Treatment with Medication
Compared to other neuromuscular diseases, myasthenia is different in that it is an autoimmune disease with available medical treatments. Most people will still experience symptoms such as fatigue, but treatment can reduce many symptoms—such as double vision or drooping eyelids—and lessen the fluctuating nature of the disease. Up to 5% become completely symptom-free for at least one year after completing medical treatment
Medication Must Be Tailored to the Individual
Once the diagnosis is made, it is crucial to initiate medication quickly to achieve the best possible function. The various treatment options must be carefully combined and tailored to the individual’s disease pattern, development, and severity. Frequent outpatient checkups are required in the first six months, preferably with the same experienced neurology specialist. Later, checkups are less frequent but should occur at least once a year.
Treatment should be managed by regional and/or highly specialized neurological departments and follow international standards.
Delaying Treatment Increases the Risk of Poorer Outcomes
Individuals with myasthenia who are so concerned about side effects that they delay starting the necessary treatment. This increases the risk of the disease progressing and becoming more chronic.
Some national treatment guidelines recommend that within the first year of diagnosis, it should be clarified which treatment is needed to relieve symptoms most effectively.
Multiple Treatment Options
Several treatment strategies exist and are often combined:
A. Symptomatic Treatment
It reduces fatigue and weakness but does not affect the underlying autoimmune cause.
Pyridostigmine (Mestinon®)
This medication prevents the breakdown of the neurotransmitter acetylcholine, which muscles need to activate and function normally. Mestinon is often insufficient alone and is typically combined with one or more immunosuppressive treatments.
Beta-2 adrenergic antagonists (Terbutaline® or Salbutamol)
This treatment represent the first line treatment for most congenital myasthenia, and may have a role in the treatment of acquired MG. It is mostly used in low doses.

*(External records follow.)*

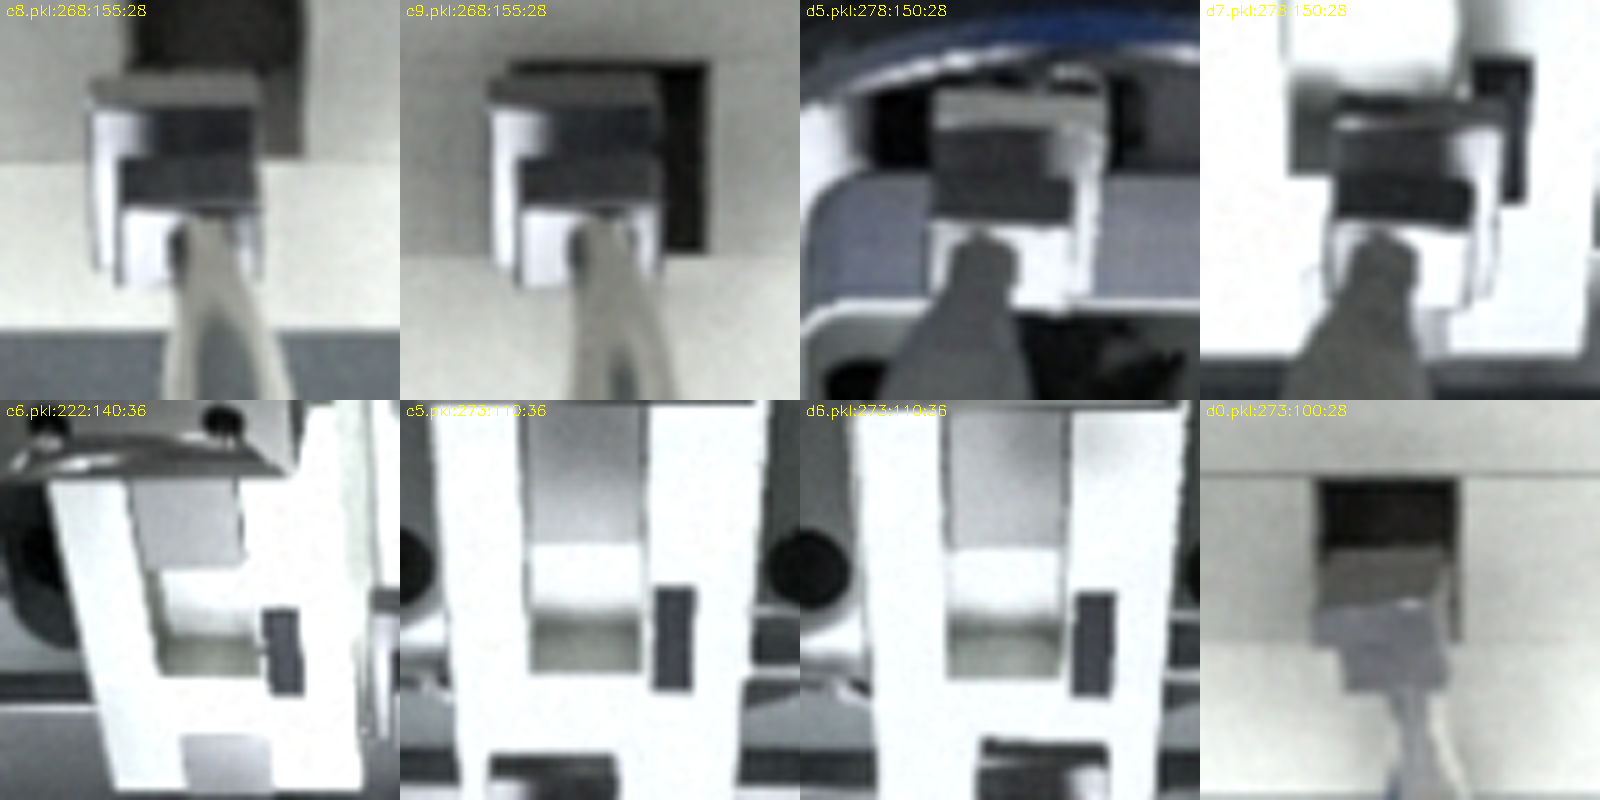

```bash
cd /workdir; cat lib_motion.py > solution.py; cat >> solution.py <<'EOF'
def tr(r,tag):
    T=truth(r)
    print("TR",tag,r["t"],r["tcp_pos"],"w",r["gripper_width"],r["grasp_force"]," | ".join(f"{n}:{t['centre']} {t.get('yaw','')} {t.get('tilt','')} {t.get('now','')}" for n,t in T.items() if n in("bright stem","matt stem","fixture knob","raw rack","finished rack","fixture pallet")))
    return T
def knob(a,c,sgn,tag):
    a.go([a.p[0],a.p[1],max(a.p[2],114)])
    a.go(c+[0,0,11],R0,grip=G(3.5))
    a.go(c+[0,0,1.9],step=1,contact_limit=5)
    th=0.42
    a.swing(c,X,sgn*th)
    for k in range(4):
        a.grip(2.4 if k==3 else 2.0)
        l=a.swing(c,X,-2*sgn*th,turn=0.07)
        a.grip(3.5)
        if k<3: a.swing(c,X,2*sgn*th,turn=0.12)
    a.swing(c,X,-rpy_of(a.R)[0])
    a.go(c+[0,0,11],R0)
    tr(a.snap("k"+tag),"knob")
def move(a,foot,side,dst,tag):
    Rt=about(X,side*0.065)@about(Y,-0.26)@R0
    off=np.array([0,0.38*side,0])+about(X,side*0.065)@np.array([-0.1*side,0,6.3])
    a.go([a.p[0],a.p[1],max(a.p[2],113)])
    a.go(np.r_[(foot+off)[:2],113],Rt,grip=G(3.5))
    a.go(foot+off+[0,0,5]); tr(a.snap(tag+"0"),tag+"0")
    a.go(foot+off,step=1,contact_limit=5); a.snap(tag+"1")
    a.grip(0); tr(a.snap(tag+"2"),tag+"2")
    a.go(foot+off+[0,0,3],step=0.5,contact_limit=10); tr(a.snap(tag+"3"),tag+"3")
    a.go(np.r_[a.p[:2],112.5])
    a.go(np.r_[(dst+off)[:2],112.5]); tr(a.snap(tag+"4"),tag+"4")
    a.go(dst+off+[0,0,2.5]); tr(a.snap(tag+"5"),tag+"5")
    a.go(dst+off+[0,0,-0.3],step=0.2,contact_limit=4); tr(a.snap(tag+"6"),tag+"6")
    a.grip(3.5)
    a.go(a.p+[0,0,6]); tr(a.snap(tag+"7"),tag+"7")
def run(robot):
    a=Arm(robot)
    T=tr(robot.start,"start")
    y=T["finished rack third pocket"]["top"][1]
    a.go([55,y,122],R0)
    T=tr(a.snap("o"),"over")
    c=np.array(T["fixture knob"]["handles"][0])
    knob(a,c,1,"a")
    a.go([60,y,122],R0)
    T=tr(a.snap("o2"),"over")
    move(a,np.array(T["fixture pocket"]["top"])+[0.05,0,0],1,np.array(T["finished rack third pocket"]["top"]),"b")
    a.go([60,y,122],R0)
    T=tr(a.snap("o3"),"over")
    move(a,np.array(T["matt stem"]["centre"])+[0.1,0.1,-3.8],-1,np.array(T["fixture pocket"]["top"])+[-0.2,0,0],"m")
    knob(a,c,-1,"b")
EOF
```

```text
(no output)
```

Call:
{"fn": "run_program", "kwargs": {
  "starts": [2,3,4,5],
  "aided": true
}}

It is shown to improve the quantitative MG score and the fatigue responses on the nerves.
B. Immunosuppressive Treatment
These treatments suppress the immune system and thus the production of antibodies targeting the muscle receptors. About 80% of the patient group should be treated with some immunosuppressive treatment. Options include:
- Steroids: Prednisone is often the first drug used,
- Non steroidal drugs: first line choice: Imurel® (azathioprine), which reduces antibody production. Mycophenolate, Methotrexate and Tacrolimus are secondary choices.
- Rituximab®: it works by eliminating the immature, naïve and memory B-cells, but not the plasma cells. It has shown itself to have a good impact on mild, moderate and up to some severe cases of MG. it should be considered a first line drug for newly diagnosed MG patients.
- Other medications: Newer or alternative immunosuppressants include CellCept®, Sendoxan®, Enbrel®, and MabThera®. These are typically used if standard treatments are not tolerated or are ineffective.
IVIG: Intravenous immunoglobulin temporarily reduces the harmful antibodies and provides short-term symptom relief.
Plasmapheresis: A blood purification treatment that removes antibodies for a limited period. It is used when other treatments are insufficient.
Note: IVIG and plasmapheresis are short-term “booster” treatments, offering rapid but temporary effects (lasting less than a month).
Surgery
Surgical removal of the thymus gland (thymectomy) is often performed in younger patients, but like other treatments, its effectiveness varies and depends on the subtype of myasthenia.
Treatment Takes Time to Work
Mestinon has an immediate effect, and IVIG or plasmapheresis typically work within days or weeks. However, the effects of other treatments may not be noticeable for 3–6 months or longer. Waiting for the right treatment to take effect can be frustrating.
Important! Immunosuppressive Treatment Increases Infection Risk
As mentioned, myasthenia can, in rare cases, cause breathing difficulties (myasthenic crisis), often triggered by infections. Since immunosuppressive drugs can mask a fever, even a small rise in temperature should be taken seriously and treated with antibiotics if needed.
It’s also important to monitor breathing during flu or respiratory infections. If breathing is affected, medical attention is needed immediately. Respiratory muscles can become severely fatigued. People with myasthenia gravis should always carry an information card with their diagnosis in case of an emergency.